1926 County Championship
- Cricket format: First-class cricket
- Tournament format: League system
- Champions: Lancashire (3rd title)
- Participants: 17

= 1926 County Championship =

English cricket tournament

The 1926 County Championship was the 33rd officially organised running of the County Championship. Lancashire County Cricket Club won the championship title for the third time.
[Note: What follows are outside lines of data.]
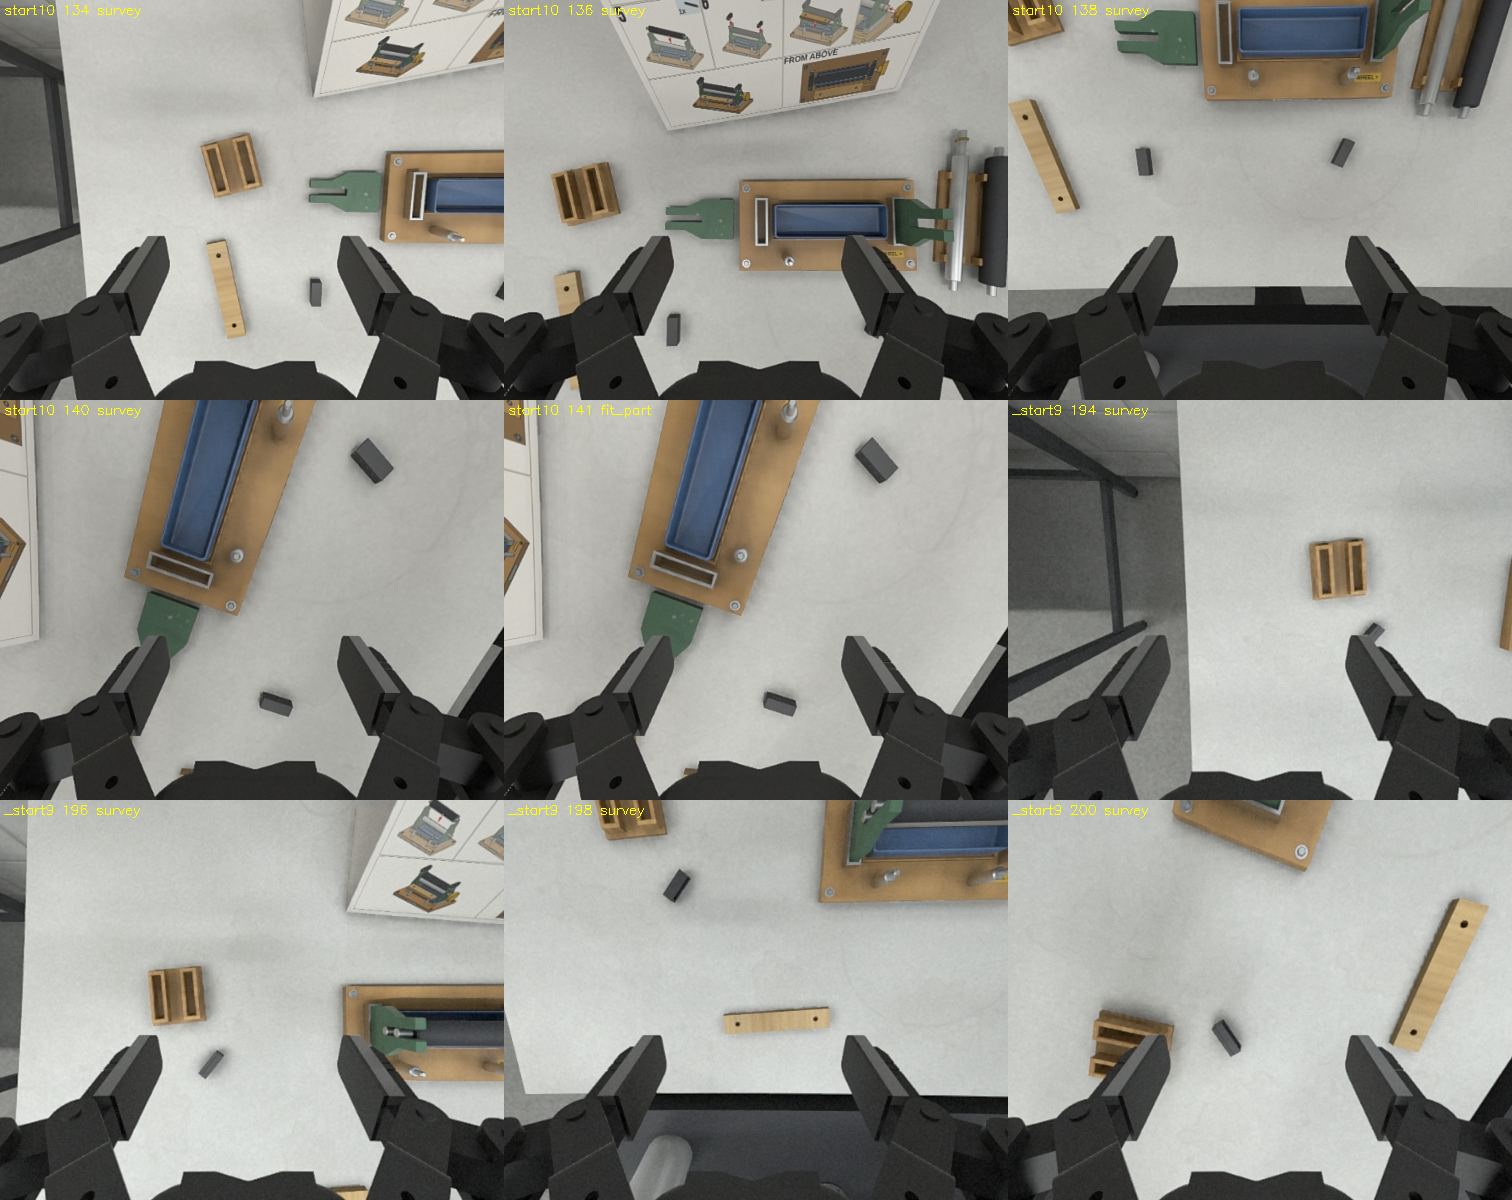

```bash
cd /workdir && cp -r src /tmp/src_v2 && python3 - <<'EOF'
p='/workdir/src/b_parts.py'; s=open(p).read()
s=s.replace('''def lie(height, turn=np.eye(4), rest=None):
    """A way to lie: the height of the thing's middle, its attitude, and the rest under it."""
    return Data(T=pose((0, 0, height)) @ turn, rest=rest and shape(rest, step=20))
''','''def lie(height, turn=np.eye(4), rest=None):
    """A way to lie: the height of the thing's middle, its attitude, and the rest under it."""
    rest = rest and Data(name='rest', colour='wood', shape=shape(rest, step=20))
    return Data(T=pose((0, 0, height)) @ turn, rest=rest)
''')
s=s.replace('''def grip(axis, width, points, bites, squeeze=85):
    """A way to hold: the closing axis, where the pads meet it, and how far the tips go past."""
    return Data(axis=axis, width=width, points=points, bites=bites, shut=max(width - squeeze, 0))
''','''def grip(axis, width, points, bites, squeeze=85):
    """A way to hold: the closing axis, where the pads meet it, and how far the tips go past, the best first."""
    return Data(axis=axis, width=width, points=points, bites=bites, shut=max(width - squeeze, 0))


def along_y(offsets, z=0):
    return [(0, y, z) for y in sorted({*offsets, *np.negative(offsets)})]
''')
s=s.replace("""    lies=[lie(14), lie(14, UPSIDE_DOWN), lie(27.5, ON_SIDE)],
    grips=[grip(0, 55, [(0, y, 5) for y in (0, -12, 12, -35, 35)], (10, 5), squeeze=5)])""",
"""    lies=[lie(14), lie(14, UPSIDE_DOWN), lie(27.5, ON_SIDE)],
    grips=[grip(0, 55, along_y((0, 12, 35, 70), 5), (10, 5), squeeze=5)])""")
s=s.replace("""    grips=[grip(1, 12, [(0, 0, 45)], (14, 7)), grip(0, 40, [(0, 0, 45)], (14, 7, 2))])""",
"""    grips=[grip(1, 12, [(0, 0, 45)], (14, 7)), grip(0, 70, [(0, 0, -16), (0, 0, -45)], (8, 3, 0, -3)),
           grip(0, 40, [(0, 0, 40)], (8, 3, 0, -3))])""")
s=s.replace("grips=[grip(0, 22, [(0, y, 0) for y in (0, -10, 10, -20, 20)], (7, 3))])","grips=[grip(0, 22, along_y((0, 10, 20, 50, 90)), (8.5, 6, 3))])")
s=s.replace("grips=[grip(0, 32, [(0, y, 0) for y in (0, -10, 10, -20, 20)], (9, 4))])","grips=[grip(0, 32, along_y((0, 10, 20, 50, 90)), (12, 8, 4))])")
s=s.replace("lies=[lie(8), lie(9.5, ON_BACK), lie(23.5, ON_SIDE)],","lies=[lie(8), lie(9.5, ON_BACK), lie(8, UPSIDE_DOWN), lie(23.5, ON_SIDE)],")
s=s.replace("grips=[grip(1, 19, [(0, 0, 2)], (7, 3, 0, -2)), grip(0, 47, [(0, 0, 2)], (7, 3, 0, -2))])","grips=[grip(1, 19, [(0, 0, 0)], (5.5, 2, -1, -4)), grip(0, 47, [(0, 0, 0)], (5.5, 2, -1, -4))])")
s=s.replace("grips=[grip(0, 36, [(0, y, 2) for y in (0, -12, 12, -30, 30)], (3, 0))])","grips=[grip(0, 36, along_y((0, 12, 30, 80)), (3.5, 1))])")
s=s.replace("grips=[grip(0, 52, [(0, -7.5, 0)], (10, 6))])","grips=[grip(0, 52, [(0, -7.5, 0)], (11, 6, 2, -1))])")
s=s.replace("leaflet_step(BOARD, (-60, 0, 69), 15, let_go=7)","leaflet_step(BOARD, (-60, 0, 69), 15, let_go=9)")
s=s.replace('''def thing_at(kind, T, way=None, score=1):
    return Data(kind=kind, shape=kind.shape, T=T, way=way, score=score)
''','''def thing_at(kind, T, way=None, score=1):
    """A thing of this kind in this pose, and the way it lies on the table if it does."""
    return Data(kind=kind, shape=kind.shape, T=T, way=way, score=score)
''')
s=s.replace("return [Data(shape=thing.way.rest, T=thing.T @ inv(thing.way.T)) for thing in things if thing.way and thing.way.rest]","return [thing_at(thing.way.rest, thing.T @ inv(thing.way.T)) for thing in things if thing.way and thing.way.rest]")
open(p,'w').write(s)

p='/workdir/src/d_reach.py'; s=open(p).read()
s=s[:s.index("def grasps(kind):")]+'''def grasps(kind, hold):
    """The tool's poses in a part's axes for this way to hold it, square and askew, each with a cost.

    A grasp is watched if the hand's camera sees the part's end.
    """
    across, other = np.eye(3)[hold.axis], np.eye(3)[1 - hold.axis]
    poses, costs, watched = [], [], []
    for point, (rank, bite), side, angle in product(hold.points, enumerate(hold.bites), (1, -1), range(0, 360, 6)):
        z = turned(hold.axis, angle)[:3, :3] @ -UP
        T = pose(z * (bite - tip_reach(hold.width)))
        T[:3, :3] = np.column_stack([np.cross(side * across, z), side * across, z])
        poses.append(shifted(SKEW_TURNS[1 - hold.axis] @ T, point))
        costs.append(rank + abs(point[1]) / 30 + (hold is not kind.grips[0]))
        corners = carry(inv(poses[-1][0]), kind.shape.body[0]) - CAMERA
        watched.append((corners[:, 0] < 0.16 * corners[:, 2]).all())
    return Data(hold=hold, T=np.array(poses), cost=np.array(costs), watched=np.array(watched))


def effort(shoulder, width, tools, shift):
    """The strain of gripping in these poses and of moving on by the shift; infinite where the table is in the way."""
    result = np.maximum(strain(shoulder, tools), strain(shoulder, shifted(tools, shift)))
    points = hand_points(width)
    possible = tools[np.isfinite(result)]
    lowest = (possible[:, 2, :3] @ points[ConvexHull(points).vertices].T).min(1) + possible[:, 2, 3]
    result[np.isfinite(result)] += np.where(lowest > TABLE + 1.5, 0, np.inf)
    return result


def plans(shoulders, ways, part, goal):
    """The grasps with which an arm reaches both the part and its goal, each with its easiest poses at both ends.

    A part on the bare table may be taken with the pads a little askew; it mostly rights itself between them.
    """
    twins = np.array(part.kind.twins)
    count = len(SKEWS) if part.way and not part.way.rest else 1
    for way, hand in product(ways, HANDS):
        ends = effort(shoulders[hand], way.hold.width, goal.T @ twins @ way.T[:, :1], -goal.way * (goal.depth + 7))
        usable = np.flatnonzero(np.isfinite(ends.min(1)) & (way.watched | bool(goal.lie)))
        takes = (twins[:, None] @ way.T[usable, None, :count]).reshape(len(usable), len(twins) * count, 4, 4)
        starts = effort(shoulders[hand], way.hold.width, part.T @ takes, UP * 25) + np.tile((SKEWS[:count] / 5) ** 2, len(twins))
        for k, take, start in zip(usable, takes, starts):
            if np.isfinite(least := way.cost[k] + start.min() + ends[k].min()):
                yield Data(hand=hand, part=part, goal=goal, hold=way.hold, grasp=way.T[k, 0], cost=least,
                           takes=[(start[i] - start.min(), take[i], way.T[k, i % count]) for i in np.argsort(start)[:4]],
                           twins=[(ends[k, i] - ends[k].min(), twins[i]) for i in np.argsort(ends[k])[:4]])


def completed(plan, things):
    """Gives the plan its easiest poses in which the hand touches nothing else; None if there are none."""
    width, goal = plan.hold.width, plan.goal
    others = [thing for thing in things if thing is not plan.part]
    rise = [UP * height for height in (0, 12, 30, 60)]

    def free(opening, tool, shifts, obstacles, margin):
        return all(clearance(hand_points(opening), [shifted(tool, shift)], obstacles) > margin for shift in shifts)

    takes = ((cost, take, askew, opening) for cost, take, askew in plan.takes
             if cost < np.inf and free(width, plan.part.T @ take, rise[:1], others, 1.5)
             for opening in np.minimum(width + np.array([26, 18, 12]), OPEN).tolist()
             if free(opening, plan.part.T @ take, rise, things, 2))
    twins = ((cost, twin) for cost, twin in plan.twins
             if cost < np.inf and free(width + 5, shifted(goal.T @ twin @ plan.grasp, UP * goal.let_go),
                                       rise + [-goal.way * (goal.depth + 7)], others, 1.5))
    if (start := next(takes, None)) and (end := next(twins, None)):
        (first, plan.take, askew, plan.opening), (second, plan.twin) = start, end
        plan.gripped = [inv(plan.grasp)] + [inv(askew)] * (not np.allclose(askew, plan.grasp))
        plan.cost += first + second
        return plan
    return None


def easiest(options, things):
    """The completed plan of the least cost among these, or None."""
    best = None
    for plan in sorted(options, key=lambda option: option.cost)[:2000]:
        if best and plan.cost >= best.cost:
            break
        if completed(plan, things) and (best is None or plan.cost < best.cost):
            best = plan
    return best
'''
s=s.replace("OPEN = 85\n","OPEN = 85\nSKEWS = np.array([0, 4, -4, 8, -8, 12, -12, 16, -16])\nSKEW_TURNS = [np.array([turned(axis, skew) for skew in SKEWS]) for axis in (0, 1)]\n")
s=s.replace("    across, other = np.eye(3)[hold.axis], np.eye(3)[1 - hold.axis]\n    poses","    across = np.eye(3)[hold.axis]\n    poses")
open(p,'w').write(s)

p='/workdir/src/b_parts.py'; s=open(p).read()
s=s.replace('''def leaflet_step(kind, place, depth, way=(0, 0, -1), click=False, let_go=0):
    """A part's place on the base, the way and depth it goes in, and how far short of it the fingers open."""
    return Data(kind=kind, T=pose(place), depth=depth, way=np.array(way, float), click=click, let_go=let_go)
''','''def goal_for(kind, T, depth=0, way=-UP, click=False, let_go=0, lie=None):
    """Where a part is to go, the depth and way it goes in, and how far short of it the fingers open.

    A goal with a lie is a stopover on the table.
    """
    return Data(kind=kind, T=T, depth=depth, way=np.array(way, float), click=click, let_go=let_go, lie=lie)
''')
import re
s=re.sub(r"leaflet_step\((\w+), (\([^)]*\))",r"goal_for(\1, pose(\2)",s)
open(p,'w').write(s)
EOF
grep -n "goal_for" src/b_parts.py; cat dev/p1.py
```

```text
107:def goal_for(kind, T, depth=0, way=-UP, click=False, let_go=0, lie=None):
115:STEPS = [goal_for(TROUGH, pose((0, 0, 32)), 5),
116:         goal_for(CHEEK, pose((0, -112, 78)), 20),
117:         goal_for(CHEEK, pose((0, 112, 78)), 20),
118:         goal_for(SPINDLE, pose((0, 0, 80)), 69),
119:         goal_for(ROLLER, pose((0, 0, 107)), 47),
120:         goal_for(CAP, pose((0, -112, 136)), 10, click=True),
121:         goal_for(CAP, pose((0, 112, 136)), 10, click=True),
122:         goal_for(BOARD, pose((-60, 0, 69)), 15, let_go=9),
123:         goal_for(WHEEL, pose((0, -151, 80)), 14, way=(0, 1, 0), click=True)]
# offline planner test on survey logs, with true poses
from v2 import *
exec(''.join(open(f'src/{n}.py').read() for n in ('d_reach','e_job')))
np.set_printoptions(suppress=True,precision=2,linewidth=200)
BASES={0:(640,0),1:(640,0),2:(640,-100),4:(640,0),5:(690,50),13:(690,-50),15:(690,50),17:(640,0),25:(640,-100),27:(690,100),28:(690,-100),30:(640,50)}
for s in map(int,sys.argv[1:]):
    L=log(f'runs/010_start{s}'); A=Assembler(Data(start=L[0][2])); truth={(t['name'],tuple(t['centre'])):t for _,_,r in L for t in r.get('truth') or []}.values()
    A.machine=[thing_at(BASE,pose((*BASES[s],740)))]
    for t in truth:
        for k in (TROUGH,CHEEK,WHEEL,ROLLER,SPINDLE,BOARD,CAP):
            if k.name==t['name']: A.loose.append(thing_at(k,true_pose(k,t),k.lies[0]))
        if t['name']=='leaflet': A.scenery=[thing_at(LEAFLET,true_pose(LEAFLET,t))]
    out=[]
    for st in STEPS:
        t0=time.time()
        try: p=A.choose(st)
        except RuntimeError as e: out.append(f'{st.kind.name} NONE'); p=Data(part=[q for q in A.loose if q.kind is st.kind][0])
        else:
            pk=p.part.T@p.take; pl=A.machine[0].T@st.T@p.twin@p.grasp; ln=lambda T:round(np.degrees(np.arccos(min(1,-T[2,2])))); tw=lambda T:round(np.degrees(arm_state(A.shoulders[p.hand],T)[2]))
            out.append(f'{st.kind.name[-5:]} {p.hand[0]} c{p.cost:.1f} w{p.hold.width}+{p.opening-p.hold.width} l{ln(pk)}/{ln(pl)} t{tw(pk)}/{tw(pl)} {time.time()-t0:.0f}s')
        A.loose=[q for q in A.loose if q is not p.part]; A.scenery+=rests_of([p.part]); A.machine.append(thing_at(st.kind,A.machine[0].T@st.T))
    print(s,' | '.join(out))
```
Final placings were still decided by calculating the percentage of points gained against possible points available. The matches Yorks vs Notts, Derbys vs Leics, Northants vs Sussex were abandoned without a ball being bowled.

==Table==
- Five points were awarded for a win.
- Three points were awarded for "winning" the first innings of a drawn match.
- Two points were awarded for "tying" the first innings of a drawn match.
- One point was awarded for "losing" the first innings of a drawn match.
- Final placings were decided by calculating the percentage of possible points.

County Championship table
| Team | Pld | W | L | DWF | DLF | T | NR | Pts | %PC |
|---|---|---|---|---|---|---|---|---|---|
| Lancashire | 32 | 17 | 2 | 6 | 3 | 0 | 4 | 106 | 75.71 |
| Yorkshire | 31 | 14 | 0 | 10 | 4 | 0 | 3 | 104 | 74.28 |
| Kent | 28 | 15 | 2 | 3 | 8 | 0 | 0 | 92 | 65.71 |
| Nottinghamshire | 29 | 13 | 7 | 4 | 5 | 0 | 0 | 82 | 56.55 |
| Surrey | 26 | 7 | 4 | 8 | 3 | 0 | 4 | 62 | 56.36 |
| Middlesex | 24 | 9 | 4 | 0 | 6 | 0 | 5 | 51 | 53.68 |
| Hampshire | 28 | 10 | 5 | 4 | 8 | 0 | 1 | 70 | 51.85 |
| Glamorgan | 24 | 9 | 9 | 1 | 0 | 0 | 5 | 48 | 50.52 |
| Essex | 30 | 6 | 9 | 9 | 3 | 1 | 2 | 62.5 | 44.64 |
| Sussex | 27 | 6 | 10 | 6 | 5 | 0 | 0 | 53 | 39.25 |
| Derbyshire | 23 | 5 | 7 | 4 | 6 | 0 | 1 | 43 | 39.09 |
| Warwickshire | 28 | 2 | 9 | 8 | 5 | 0 | 4 | 39 | 32.50 |
| Leicestershire | 27 | 5 | 12 | 3 | 4 | 0 | 3 | 38 | 31.66 |
| Somerset | 26 | 3 | 9 | 3 | 6 | 1 | 4 | 32.5 | 29.54 |
| Gloucestershire | 30 | 5 | 17 | 3 | 4 | 0 | 1 | 38 | 26.20 |
| Northamptonshire | 25 | 3 | 13 | 4 | 5 | 0 | 0 | 32 | 25.60 |
| Worcestershire | 28 | 3 | 13 | 3 | 4 | 0 | 5 | 28 | 24.34 |

- Essex and Somerset were awarded 2.5 points each for a tie after the match ended with scores tied and with Essex having one wicket remaining.